Meeting date: 31 May 2023

Jackson Carlaw

The second of the three new petitions that we are considering this morning is PE2014, on reverting to the appeals system used in 2022 for Scottish Qualifications Authority exams. The petition, which was lodged by Elliott Hepburn on behalf of Moffat academy students, calls on the Scottish Government to implement a revised SQA appeals process that takes into account evidence of pupils’ academic performance throughout the year, particularly prelim results.

The SPICe briefing states that the Scottish Government intends to replace the SQA and that it is expected that a bill will be introduced later this year for that purpose. The briefing outlines the appeals system used in 2022 and notes that the SQA described the 2022 appeals process as “an emergency response” to the Covid-19 disruption.

The SQA conducted a review of the certification and appeals processes, which included a consultation with learners, teachers, parents and others. The review found several issues, including increased workload for teachers and perceptions of unfairness in the process. All MSPs have probably received representations in relation to that.

Views on the approach for the 2023 appeals were mixed. The SQA appeals process for 2023 will involve a marking review by a senior marker that will focus on the correctness and consistency of the initial marking, and it will no longer consider alternative assessment evidence. The process is free, and individuals can appeal directly to the SQA.

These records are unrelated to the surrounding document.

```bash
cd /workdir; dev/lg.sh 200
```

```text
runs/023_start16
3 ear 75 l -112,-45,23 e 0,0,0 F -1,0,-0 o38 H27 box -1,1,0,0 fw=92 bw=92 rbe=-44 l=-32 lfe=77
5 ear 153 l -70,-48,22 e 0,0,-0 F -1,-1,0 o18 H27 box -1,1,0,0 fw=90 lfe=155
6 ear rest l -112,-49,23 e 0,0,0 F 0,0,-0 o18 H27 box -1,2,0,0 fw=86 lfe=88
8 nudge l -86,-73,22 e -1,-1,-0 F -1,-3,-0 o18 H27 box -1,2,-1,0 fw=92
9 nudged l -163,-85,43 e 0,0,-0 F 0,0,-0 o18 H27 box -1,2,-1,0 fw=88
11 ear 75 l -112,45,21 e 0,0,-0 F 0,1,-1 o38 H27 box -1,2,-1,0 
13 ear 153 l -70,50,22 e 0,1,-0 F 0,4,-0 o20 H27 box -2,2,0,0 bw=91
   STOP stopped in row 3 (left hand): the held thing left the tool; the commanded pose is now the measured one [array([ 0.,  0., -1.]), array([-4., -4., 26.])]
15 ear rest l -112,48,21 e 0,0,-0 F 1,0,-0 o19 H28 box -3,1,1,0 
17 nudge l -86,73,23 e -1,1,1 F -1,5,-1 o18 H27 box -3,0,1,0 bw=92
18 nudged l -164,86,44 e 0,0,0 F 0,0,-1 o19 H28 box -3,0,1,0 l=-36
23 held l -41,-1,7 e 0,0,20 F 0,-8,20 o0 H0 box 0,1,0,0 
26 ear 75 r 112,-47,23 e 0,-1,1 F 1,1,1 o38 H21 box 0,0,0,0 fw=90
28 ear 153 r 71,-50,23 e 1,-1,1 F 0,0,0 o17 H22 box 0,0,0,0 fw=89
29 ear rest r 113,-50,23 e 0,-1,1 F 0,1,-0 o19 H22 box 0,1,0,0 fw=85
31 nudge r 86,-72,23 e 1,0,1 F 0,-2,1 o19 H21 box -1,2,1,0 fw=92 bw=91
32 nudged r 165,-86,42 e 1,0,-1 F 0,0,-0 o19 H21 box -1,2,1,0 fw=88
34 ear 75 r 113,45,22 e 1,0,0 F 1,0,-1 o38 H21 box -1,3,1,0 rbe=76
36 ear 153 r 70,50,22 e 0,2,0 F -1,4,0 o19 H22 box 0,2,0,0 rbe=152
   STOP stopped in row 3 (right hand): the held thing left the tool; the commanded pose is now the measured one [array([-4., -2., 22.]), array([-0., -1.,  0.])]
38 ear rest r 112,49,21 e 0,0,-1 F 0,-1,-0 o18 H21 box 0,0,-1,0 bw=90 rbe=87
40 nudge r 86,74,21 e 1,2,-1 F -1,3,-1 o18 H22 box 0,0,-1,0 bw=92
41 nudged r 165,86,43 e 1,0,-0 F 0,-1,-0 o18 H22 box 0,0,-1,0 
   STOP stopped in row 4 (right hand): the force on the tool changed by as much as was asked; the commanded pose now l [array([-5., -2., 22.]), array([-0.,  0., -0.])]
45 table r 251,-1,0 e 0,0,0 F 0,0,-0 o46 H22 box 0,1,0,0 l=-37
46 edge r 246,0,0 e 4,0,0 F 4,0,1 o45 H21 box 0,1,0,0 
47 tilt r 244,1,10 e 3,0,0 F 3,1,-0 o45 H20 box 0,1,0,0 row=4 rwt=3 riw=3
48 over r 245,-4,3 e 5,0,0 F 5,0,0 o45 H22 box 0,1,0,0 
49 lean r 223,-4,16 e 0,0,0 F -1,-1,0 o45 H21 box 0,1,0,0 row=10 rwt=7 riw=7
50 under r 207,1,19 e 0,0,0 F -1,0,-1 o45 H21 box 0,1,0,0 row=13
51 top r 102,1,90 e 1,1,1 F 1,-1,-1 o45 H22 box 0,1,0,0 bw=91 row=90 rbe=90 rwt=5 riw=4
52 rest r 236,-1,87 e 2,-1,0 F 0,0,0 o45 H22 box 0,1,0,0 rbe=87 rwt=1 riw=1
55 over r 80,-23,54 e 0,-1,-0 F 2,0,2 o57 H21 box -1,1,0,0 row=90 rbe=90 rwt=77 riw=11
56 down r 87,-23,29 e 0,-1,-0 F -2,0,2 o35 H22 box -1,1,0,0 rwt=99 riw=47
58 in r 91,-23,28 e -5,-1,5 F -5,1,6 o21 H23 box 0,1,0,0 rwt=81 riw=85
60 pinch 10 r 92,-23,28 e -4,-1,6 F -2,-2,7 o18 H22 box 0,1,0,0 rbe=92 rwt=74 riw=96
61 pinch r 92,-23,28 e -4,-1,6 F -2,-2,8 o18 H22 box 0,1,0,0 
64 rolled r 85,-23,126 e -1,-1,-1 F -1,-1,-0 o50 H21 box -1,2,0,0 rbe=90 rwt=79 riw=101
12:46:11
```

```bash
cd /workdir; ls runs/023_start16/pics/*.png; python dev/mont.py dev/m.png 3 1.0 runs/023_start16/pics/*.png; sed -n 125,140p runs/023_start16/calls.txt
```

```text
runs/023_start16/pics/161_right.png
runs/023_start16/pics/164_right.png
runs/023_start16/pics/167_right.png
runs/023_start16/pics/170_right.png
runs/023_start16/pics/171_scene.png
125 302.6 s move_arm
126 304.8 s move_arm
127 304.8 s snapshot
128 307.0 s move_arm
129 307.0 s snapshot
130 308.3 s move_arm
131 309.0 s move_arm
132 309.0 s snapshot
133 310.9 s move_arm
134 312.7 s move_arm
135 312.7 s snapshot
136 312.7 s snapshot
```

The Cabinet Secretary for Education and Skills has responded to the petition. She has stated that the SQA is responsible for its operational decisions, including its approach to the appeals process for 2023. Her response highlights the examination exceptional circumstances consideration service, which supports pupils who are unable to attend their exams due to reasons that are outwith their control or whose performance may have been affected by personal circumstances.

I am struck by the fact that the appeals process now is simply that a senior marker focuses on the correctness and consistency of the initial marking and no longer considers alternative assessment evidence. I have to say that I thought that that was very often the principal thing that many schools submitted on behalf of pupils. It was a case of presenting evidence to suggest that the individual had done better than the process had shown. Notwithstanding that, that is what is happening in 2023.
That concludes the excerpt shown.